I am a recent convert to letter-writing. For years, I have been very willing to contact people I knew had an interest in genealogy, through Ancestry or GenesReunited or the other multifarious platforms designed for people who shared my interest. These contacts were often very useful. I have corresponded, in my time, with cousins everywhere from Australia to America, who often knew huge amounts about my more distant ancestors, and with whom I could put my head together, often productively, on trickier bits of research.
But what of my more recent ancestors? Fascinating as it is to talk to people with whom I share common ancestors from the 18th or early 19th centuries, what about talking to the descendants of ancestors in living memory, but whose own family are not involved in the world of online genealogy.
For instance, my great-great-grandmother, let’s call her Molly Conybear. She was born posthumously in Dover in 1895, to a Devonian railway-worker and his Berkshire-born wife, Annie Stallard. Annie remarried to a publican and coal miner named Albert Smith and transplanted the family from Kent to South Yorkshire, where Albert worked on the coalfield. Their children were farmed out as young as possible, and Molly found herself working on a farm in Maltby. There, she met my great-great-grandfather and married him aged only 16. Together, they had eleven children, and then Molly left.
For years, this was all my family knew. She was effectively never heard of again, only some vague rumours she had transplanted herself to Mansfield. Imagine my surprise when, as a naïve thirteen-year-old examining the birth indexes, I spotted three more daughters with the distinctive mother’s maiden name, born in Mansfield. In retrospect, it was definitely an error to mention these heretofore-unknown siblings to Molly’s last remaining daughter from the first marriage, a lady I only ever met once who was kind enough to provide me with a photograph of her father but, I suspect, was somewhat taken aback by the news. She passed away a couple of years later, and I never had the opportunity to speak to her again.
Molly took on a somewhat mythical aspect in my mind. I had never spoken to anyone who knew anything about her beyond her name – my great-great-aunt having been three or four when she left the family – and had never seen a photograph. She was an enigma to me. Moreover, none of her descendants – and you had best believe that I went straight to looking to them – were on the online genealogy sites. For years, then, Molly and her daughters existed in a kind of genealogical limbo, with me be excruciatingly aware of their position in my family tree and, very distinctly, not in my life. After all, all of Molly’s three daughters, as far as I could tell, were very much still alive. These people knew my great-great-grandmother, in fact, knew her better than anyone else in the world possibly could do, but I didn’t want to break into a world where I wasn’t wanted.
Eventually, at the urging of a colleague, I decided the best way forward was to write a letter. Eschewing the incredibly elderly great-great-aunts for fear of the news being unwelcome, I instead decided to try one of their children. I drew up a brief family tree, more notable perhaps for what it pointedly didn’t say than what it did, and a short letter explaining myself and saying, rather hopefully, that I would be glad to hear anything from them at all.
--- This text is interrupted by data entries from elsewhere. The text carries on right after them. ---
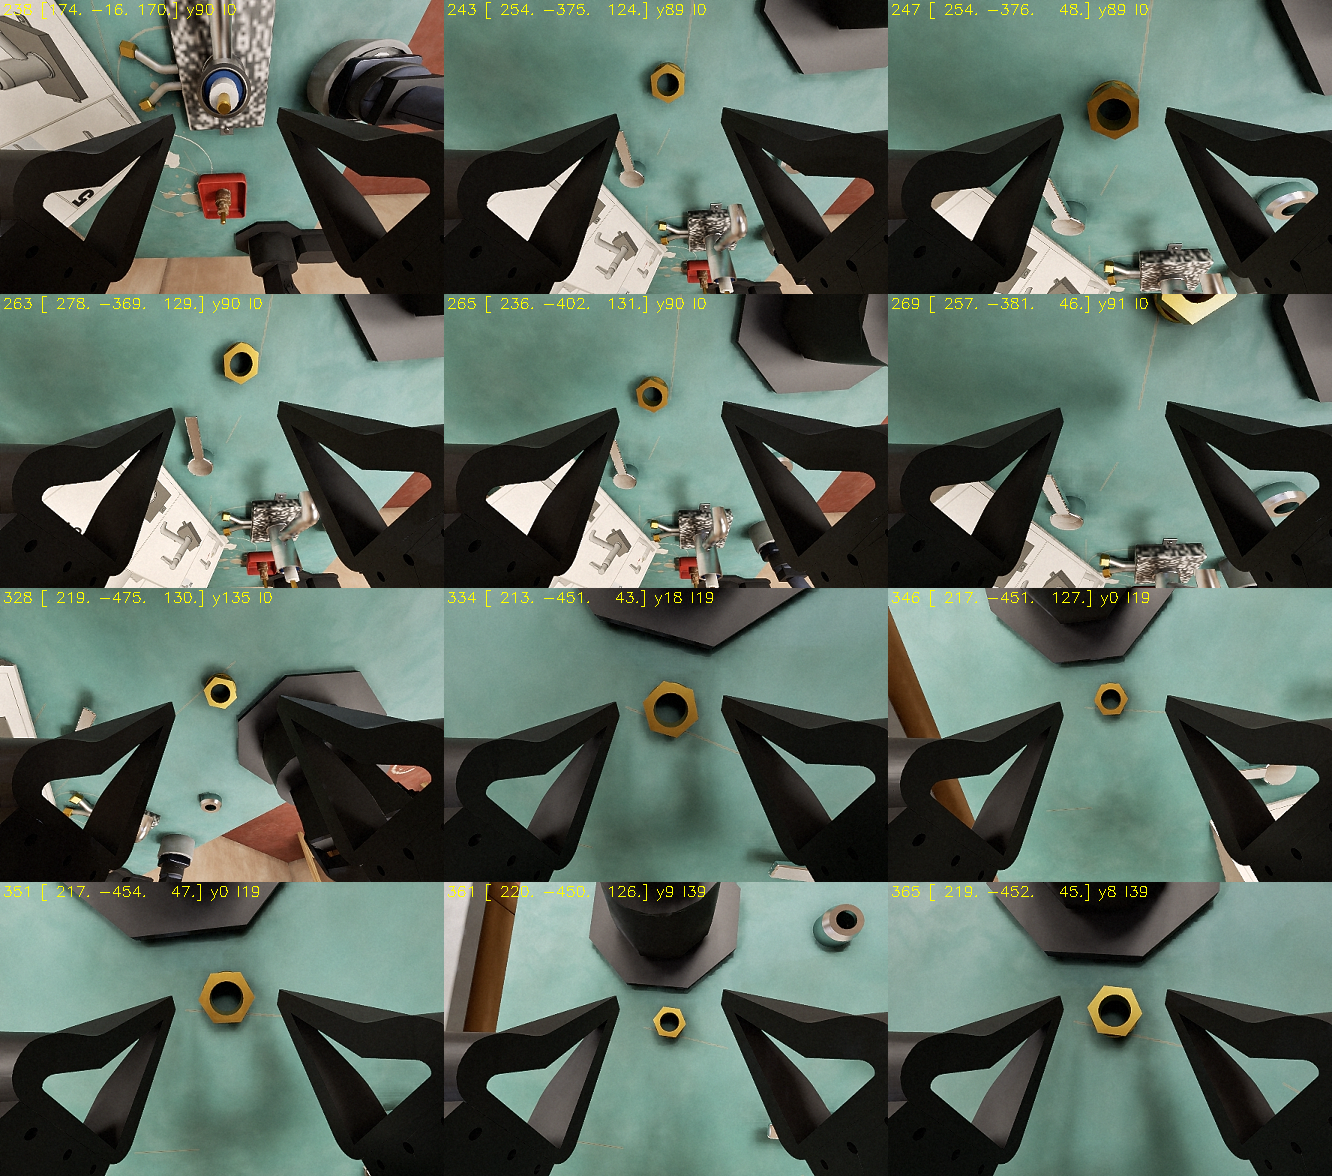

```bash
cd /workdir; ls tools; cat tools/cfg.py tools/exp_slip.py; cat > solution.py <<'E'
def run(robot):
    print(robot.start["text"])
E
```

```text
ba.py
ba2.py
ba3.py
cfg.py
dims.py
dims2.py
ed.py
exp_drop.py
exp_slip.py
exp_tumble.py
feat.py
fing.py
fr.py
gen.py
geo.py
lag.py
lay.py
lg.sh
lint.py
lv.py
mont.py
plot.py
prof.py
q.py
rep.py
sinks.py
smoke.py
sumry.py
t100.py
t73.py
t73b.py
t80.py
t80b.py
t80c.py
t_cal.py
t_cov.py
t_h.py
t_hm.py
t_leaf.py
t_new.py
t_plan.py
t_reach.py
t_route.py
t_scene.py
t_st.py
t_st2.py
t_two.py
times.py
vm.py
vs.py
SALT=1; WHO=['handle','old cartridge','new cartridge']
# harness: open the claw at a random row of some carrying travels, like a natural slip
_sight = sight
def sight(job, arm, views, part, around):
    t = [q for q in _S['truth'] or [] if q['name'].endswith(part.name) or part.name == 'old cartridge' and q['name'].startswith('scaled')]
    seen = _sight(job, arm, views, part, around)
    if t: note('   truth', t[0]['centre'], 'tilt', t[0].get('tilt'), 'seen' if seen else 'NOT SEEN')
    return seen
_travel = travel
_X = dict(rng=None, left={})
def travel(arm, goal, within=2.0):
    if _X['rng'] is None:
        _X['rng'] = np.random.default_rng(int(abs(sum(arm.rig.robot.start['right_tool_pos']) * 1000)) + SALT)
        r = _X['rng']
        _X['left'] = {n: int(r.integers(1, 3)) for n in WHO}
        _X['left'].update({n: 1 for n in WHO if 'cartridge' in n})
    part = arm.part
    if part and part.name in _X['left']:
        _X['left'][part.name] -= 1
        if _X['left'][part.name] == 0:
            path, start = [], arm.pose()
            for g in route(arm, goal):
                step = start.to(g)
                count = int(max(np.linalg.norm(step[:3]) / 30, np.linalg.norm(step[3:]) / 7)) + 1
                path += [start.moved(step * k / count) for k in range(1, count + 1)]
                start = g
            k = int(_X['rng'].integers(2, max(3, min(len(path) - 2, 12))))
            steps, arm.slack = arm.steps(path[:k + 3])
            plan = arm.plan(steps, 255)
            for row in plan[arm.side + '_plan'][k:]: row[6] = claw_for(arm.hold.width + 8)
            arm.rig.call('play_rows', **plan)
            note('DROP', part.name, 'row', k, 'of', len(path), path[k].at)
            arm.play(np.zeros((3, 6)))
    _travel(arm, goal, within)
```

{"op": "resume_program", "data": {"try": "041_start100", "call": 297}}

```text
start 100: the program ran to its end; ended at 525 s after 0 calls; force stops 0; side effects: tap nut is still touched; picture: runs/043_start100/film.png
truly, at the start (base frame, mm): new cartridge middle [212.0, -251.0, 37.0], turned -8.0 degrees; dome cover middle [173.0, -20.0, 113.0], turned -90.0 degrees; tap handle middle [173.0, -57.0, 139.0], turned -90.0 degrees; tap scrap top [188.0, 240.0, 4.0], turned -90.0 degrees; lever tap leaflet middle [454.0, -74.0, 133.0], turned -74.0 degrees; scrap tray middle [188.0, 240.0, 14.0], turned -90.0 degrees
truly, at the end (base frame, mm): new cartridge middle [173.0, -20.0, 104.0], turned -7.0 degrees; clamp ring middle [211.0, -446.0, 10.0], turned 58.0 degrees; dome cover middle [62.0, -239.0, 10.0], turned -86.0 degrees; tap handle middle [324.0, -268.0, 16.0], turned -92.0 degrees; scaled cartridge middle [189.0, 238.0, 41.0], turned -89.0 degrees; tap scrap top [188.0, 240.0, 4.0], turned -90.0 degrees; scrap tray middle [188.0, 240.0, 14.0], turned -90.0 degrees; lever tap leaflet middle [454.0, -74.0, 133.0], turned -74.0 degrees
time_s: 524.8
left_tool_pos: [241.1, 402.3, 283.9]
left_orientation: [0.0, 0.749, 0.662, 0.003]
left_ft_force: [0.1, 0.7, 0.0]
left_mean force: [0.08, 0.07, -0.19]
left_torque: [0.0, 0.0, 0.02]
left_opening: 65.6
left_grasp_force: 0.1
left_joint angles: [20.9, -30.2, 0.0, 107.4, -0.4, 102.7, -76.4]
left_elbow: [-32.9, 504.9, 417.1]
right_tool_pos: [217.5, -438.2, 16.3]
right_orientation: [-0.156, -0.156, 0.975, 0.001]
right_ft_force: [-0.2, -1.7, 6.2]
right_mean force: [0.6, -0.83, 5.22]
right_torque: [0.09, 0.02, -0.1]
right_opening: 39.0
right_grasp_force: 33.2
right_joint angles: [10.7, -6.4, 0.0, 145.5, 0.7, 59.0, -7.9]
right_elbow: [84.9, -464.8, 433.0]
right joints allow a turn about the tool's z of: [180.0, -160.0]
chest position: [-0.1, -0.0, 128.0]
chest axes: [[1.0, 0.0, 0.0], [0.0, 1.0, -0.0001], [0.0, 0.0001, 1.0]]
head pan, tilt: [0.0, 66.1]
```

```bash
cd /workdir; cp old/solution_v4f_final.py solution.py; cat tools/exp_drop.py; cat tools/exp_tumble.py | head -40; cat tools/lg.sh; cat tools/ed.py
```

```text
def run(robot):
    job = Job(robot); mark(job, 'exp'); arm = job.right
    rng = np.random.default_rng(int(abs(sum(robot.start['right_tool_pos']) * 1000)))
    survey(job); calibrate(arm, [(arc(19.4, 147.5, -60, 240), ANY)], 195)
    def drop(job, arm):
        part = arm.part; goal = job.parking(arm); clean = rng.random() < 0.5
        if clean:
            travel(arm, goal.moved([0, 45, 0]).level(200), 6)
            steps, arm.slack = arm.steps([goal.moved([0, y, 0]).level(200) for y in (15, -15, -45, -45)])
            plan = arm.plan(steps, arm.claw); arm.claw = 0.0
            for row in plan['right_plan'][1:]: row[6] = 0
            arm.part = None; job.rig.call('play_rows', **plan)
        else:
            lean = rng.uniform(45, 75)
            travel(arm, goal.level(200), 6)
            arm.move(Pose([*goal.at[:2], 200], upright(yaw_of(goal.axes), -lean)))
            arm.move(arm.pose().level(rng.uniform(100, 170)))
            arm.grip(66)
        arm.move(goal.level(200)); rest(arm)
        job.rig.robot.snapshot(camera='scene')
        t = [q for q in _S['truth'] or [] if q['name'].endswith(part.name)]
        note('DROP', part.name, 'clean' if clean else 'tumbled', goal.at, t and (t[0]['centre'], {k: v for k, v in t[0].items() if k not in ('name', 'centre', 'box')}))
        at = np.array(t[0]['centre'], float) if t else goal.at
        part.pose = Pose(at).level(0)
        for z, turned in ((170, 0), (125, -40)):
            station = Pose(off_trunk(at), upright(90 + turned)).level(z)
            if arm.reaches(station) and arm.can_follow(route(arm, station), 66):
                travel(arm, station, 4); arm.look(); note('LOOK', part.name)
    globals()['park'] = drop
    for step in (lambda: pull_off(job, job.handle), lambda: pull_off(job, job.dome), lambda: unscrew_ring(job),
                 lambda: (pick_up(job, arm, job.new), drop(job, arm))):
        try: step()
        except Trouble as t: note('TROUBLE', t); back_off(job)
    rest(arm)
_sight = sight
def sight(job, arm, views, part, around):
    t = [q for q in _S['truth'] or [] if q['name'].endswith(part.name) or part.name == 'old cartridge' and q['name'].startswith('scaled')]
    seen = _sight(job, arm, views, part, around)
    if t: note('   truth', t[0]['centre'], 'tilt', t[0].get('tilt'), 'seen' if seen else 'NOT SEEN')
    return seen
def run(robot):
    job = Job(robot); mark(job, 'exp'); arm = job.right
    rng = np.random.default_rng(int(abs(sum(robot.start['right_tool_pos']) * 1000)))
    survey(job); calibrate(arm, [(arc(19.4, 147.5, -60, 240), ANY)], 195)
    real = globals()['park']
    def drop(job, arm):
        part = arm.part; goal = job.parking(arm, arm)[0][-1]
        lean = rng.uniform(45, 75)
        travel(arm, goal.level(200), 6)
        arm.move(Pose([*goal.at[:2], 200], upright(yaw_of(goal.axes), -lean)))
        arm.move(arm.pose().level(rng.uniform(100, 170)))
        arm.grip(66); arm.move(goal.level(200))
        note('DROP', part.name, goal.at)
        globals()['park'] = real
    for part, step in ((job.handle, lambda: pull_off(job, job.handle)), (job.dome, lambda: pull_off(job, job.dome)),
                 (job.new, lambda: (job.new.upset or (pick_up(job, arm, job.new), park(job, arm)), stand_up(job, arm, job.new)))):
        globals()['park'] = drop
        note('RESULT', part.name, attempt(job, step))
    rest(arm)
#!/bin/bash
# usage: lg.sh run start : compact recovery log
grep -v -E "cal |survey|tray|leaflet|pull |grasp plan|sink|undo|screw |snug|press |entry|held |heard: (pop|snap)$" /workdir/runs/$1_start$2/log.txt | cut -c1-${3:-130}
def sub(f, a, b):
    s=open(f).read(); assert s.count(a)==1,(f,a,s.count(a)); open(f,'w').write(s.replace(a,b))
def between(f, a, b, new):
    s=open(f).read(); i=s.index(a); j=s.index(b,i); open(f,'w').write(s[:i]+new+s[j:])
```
This then preceded to sit on my desk for six weeks, whilst I worked up the courage to actually post the missive! To be quite honest, I was expecting to be ignored at worst and a short, ‘we’re not interested, thank you,’ brush off at best.
So, the telephone call I got the next week, saying my letter had been passed to the grandchild of Molly who knew her best and who was incredibly eager to speak to me was a surprise at best.
Well, you can guess how things went from there. Me and my newfound cousins are now in regular contact. I was able to share a lot of information about Molly’s origins and earlier family with them – they hadn’t even known her maiden surname. In return, they shared with me something equally precious – stories. Stories of Molly, of her life, of the grandmother they knew. They were even able to send me a small number of photographs of my great-great-grandmother. Nobody else alive could have sent me this.
Now I am drawing up great, ambitious lists of people to write to, in the hope that I will be able to keep fleshing out, and finding out, about my family. Okay, maybe most people won’t get back to me, or won’t know what I hope they do, or our contact will be sporadic at best. But I think nothing could sour me on letter-writing now, and I can only recommend that if you have mysteries in your tree, little, big, or middling, I wouldn’t over-estimate the power a letter to a non-genealogist can have.